私は何なのだろう。人口生命体として生まれた私はハウスロイドとして比企谷家にお世話になっている。ここではご両親と八幡さん、小町さんの四人家族だけど、御両親は仕事の関係で海外に行っているため、私が家のことを任されていた。

 

「ハチ。おはよう」

「姫菜、もうちょっと寝させてくれ」

「駄目だよ。お母様から休みでも9時には起こすよう言い付けられてるんだから」

「..分かったよ。はぁ、休みなのにゆっくり寝させて貰えないなんて」

 

八幡さんは何時もこうだ。
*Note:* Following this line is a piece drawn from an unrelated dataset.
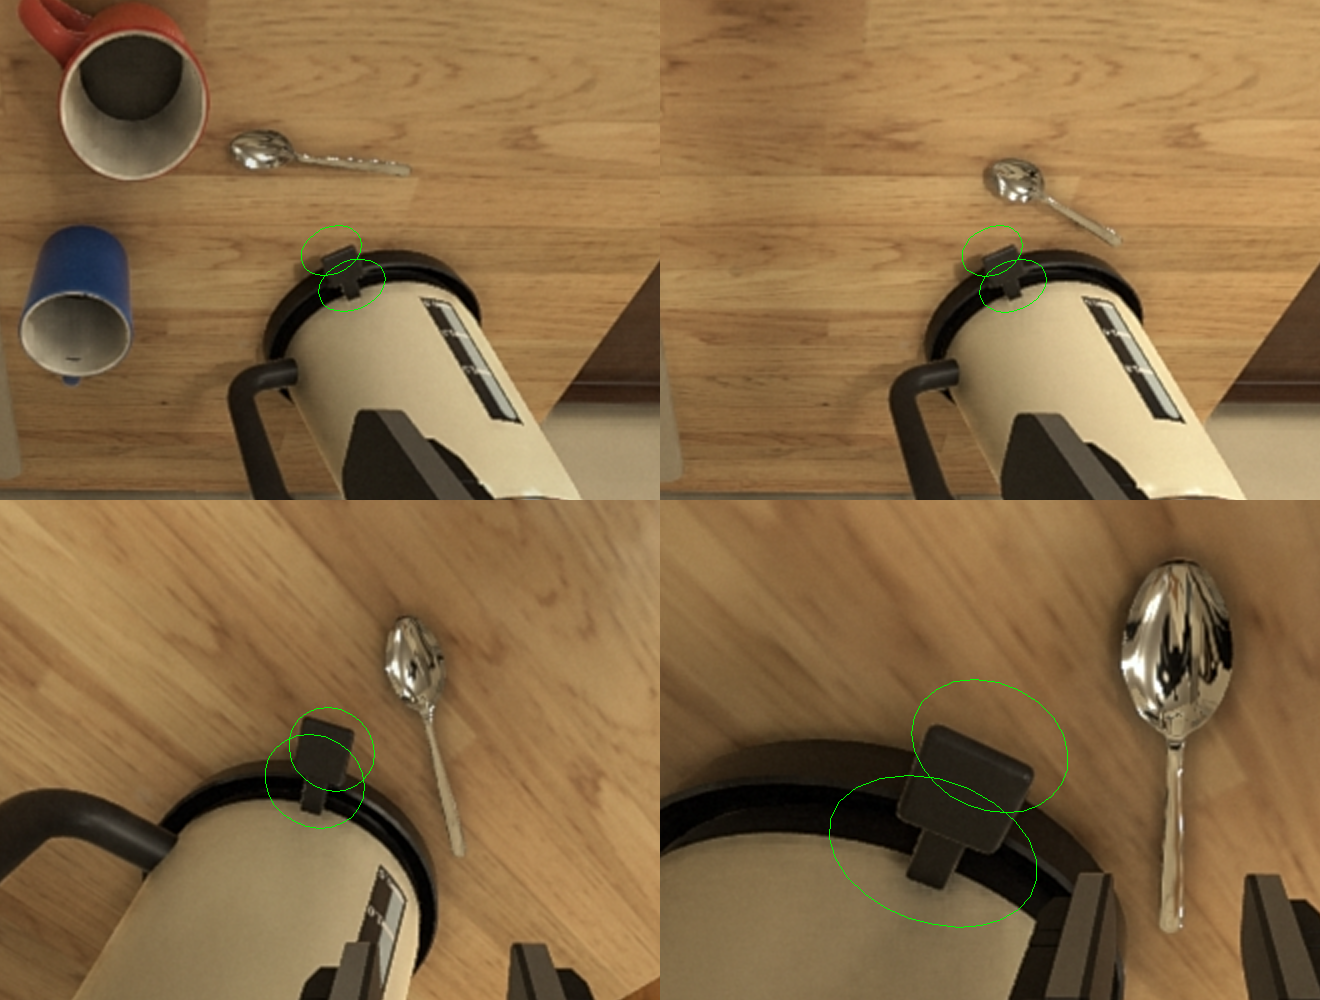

起こされるのが分かっているのに、何時ももう少しと言って寝ようとしている。私は何時からか、八幡さんの言うことを聞いてしまいそうになっていた。その都度、八幡さんの上位に居る御両親の命令が優先されるようになっていて、私は命令を実行していた。

 

「姫菜、俺の前ではリングを消してくれないか」

「..駄目だよ、まだ小町さんがリビングに居るから」

「そうか、じゃあ後でな」

「..うん」

 

私達アンドロイドは見た目人間と区別がつかないため、頭の上にリングを表示している。でも八幡さんは私と二人で居る時はリングを消してほしいと何時もお願いしてくる。

私達に依存する人達はアンドロイドホリック、通称ドリ系と呼ばれ社会問題となっていた。だから八幡さんも小町さんが居るところではリングを消してほしいと命令はしてこなかった。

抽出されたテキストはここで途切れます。